By Circle Editorial Team  


As the return of the “dong-dong-chiang” melodies indicates, the Lunar New Year festivities are upon us! With it comes the indulgence of palatable traditional goodies like love letters, pineapple tarts, and more. Reunion dinner aside, one of the biggest meals during this festive period would be Yusheng (also known as Lo Hei).

Literally meaning “raw fish” in Mandarin - Yusheng is a salad dish comprising thin slices of raw fish and various seasonings that are mixed together as diners toss the ingredients. Since “fish (鱼)” in Mandarin is a homonym for “abundance (余)”, Yusheng (鱼生) became widely accepted as an allegory for Yúshēng (余升), which means ever-increasing abundance. As a symbol of abundance, prosperity and vigour, the dish is a definite staple for anyone celebrating Lunar New Year.

Prosperity isn’t the only thing that Yusheng has an abundance of. It is rich in oil and sugar, and the fact that most people eat multiple servings of Yusheng over the 14-day festive period makes it a serious belt buster. To many, this would be a surprising conclusion. After all, vegetables and raw fish are typically associated with being healthy.

This leads to a dilemma for avid Yusheng fans. Cutting the amount of, or even an entire category of condiments may be the easy way out, but doing so would be compromising the symbolism that it also brings.

We are sure you don’t really want to lose those gains and losses made from your sports and fitness routines. Hence, we’ve compiled a list of substitutes and/or ways you can consider to achieve the best of both worlds. Huat ah!


  • Salmon belly is the most commonly used meat in Yusheng. However, when compared to other lean fish, it is not only high in fat but also provides barely any protein. The higher proportion of fat leads directly to more caloric intake.
    • The most straightforward, healthier alternative, would be to replace the commonly used salmon belly, with a salmon fillet, which is lower in fat.
    • One could also opt to replace raw salmon completely with the aforementioned lean fish, which would include swordfish and tuna.
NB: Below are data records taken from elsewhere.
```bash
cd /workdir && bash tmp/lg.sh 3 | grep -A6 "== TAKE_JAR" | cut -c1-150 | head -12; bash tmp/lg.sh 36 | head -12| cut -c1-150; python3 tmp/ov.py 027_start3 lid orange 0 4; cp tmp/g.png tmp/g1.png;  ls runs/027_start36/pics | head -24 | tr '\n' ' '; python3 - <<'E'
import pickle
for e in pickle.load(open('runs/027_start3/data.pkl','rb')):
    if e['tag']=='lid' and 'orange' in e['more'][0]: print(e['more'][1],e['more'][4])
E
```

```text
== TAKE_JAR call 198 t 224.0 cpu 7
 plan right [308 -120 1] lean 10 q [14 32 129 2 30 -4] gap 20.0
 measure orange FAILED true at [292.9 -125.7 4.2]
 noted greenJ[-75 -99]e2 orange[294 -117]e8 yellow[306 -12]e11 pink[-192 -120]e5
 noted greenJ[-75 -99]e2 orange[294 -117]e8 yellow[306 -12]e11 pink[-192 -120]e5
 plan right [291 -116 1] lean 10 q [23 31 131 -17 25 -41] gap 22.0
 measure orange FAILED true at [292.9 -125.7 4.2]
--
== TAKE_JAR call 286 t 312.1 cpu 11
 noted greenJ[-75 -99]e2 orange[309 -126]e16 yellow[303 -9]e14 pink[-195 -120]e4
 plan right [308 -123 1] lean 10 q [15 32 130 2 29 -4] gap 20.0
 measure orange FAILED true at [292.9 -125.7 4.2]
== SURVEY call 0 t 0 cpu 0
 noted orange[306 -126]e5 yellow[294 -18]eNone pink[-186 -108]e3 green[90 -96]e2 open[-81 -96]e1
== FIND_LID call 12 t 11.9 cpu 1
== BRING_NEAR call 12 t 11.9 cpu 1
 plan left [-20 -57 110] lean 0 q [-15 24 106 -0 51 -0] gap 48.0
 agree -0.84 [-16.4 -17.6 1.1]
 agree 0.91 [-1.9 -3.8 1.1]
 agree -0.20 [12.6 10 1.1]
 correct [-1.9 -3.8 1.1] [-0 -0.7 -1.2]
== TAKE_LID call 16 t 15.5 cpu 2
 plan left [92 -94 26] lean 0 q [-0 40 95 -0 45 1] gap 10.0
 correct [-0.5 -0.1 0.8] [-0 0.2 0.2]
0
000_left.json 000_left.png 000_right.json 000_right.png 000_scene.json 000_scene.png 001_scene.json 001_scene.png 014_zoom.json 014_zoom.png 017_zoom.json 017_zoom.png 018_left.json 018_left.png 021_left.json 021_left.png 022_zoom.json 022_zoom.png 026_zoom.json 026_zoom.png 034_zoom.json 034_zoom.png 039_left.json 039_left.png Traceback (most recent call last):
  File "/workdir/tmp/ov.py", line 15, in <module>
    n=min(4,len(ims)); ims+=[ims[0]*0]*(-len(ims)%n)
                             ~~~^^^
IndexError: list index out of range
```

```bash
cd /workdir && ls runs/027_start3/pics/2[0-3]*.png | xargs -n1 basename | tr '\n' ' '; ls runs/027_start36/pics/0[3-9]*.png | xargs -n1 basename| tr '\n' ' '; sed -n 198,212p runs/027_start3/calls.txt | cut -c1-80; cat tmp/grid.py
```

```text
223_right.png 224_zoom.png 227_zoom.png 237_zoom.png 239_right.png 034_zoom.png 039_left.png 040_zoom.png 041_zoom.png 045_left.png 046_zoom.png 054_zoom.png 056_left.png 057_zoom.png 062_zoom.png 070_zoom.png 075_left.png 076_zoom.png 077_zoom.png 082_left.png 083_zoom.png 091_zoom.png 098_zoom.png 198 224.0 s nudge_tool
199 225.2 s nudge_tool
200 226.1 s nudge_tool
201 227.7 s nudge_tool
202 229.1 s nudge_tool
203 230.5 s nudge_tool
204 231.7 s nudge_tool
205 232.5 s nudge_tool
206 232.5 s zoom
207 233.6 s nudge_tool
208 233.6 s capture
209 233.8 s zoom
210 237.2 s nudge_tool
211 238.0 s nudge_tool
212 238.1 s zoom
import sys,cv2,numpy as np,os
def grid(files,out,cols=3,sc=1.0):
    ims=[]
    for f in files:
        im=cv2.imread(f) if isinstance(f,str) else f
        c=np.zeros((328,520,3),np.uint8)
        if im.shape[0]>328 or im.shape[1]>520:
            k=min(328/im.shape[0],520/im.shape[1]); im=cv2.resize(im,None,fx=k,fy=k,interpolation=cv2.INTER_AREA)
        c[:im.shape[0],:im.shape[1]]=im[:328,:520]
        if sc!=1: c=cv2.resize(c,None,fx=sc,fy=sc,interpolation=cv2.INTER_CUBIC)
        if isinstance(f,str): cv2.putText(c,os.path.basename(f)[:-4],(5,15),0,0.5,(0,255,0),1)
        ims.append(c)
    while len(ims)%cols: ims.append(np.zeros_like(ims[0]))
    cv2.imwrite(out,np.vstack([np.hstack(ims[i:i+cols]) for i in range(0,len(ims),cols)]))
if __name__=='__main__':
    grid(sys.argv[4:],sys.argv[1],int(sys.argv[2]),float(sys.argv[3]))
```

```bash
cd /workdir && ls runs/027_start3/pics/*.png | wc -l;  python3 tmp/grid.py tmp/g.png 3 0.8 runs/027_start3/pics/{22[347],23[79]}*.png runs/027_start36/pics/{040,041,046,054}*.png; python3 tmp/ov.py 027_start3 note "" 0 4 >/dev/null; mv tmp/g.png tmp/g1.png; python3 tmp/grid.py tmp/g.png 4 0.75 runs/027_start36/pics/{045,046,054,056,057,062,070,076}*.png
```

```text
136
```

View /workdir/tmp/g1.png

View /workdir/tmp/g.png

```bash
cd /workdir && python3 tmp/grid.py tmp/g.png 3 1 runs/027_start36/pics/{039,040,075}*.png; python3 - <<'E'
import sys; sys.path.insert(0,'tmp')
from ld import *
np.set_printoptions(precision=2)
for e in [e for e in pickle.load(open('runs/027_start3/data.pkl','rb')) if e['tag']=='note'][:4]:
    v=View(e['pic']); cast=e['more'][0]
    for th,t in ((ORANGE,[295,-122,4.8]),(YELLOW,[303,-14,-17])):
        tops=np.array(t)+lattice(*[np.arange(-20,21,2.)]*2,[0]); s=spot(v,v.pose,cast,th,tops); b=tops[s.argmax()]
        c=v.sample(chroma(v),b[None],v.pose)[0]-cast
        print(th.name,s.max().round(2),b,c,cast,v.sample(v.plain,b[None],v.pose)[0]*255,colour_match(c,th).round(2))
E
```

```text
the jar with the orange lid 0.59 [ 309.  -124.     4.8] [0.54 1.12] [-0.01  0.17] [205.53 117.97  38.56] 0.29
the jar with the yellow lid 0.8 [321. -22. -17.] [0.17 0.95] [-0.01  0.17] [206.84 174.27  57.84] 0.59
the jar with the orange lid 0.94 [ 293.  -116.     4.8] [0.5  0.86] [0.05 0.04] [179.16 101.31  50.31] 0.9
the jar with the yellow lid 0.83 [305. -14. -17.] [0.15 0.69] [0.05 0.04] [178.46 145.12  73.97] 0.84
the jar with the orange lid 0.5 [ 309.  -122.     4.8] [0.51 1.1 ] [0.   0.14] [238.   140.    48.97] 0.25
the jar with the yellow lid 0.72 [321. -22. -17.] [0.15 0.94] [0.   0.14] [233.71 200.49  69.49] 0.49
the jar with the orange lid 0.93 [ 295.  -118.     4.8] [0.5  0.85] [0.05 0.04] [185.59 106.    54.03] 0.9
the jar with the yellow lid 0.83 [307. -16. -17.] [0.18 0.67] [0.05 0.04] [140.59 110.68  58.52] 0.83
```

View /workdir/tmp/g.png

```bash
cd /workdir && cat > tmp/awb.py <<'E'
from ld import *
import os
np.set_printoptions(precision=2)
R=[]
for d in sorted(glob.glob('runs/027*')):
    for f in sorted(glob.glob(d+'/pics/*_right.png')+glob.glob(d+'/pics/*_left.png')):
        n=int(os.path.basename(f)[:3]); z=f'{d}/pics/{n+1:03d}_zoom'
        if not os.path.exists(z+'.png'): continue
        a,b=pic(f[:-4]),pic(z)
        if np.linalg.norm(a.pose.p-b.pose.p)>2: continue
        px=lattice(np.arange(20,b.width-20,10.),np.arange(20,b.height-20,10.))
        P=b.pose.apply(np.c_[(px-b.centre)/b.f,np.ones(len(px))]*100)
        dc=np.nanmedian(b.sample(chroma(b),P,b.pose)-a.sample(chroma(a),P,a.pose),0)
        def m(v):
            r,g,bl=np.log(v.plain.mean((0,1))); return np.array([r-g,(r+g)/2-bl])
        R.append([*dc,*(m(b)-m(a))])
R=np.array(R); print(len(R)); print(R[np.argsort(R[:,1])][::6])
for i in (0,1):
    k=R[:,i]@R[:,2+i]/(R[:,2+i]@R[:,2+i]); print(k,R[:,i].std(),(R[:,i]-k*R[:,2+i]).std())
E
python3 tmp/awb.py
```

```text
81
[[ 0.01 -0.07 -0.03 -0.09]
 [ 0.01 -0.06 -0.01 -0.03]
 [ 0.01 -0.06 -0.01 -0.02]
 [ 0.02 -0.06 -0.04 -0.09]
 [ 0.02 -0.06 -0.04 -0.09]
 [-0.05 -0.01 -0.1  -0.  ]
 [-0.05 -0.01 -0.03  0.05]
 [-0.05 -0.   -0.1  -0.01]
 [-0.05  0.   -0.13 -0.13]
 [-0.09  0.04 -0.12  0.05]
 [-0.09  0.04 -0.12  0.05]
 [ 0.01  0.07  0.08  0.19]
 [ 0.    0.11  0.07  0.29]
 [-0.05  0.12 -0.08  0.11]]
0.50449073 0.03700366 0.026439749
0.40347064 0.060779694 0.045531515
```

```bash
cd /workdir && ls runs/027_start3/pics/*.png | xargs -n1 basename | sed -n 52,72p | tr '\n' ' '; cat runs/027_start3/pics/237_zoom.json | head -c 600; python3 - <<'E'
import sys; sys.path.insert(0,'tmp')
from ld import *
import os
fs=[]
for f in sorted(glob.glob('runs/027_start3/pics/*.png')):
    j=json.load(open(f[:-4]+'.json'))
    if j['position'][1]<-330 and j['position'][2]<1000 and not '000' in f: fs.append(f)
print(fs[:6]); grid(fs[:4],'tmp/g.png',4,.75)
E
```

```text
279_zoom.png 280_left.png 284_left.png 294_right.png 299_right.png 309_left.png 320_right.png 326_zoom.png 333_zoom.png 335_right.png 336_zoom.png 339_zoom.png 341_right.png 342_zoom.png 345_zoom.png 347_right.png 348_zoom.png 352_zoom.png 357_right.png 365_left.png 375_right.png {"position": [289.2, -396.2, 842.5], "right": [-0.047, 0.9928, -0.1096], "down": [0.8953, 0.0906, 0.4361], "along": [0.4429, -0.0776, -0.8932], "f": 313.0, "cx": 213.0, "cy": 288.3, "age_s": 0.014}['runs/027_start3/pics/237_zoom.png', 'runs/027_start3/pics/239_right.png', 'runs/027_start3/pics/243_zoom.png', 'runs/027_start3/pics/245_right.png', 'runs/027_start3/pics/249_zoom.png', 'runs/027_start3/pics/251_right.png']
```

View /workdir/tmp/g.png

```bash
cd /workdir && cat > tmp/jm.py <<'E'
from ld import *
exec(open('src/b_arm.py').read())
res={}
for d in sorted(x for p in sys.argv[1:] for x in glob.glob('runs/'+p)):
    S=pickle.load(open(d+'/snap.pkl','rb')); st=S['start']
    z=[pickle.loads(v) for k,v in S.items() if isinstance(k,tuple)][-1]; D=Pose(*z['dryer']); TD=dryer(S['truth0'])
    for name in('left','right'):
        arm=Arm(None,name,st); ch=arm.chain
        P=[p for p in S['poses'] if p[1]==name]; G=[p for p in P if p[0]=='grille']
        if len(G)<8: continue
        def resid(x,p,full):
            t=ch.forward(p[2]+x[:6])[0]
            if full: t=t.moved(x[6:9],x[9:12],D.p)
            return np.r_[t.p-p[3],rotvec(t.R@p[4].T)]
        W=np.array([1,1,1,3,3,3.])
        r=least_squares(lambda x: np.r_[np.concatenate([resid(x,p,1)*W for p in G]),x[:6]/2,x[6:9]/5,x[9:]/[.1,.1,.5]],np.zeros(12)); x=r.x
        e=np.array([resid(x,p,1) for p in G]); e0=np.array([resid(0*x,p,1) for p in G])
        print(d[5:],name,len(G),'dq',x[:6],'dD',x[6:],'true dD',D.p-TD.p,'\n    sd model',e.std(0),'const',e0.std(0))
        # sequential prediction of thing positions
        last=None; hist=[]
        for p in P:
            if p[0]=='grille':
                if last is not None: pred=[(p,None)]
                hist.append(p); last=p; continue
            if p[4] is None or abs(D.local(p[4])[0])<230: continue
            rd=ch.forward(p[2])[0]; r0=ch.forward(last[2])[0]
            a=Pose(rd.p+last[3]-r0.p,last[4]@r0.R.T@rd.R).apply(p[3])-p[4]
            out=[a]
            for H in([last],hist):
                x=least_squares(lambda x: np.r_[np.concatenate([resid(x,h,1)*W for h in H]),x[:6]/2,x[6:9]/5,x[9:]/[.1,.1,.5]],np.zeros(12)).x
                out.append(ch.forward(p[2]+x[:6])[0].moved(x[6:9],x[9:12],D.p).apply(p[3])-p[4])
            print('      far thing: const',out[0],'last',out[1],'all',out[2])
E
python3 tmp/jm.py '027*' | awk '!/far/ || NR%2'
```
  • For Yusheng, plums (Prunus salicina) in Mandarin (李) is a homonym for “gifts” (礼). As part of the Chinese proverb (投桃报李), it symbolizes the strong ties between family and friends (possibly via the trading of gifts). Yet, the thing about plums is that they can refer to two different fruits. The other variant, Prunus mume, in Mandarin (梅) is actually a homonym for “nothingness” (没) or even rot (霉)!
    • Store-bought plum sauce (itself a popular Cantonese condiment)? Usually made of the latter. Yikes! Maybe it is time to go homemade, especially if the supposed symbolism is one that you and your family treasure for the upcoming year. One easy way to differentiate the two is to look for the one that doesn’t have fine hair on the skin.
    • If you aren’t confident in picking the correct plum, how about swapping it out completely for apples? An apple a day keeps the doctor away, after all. Apple skin is red, and when the fruit is made into sauce, comes in an equally auspicious yellow. Apples are homonyms with peace in Mandarin too! That said, it is generally better to make your own apple sauce by blending it raw, than to go for a store bought option that is higher in sugar.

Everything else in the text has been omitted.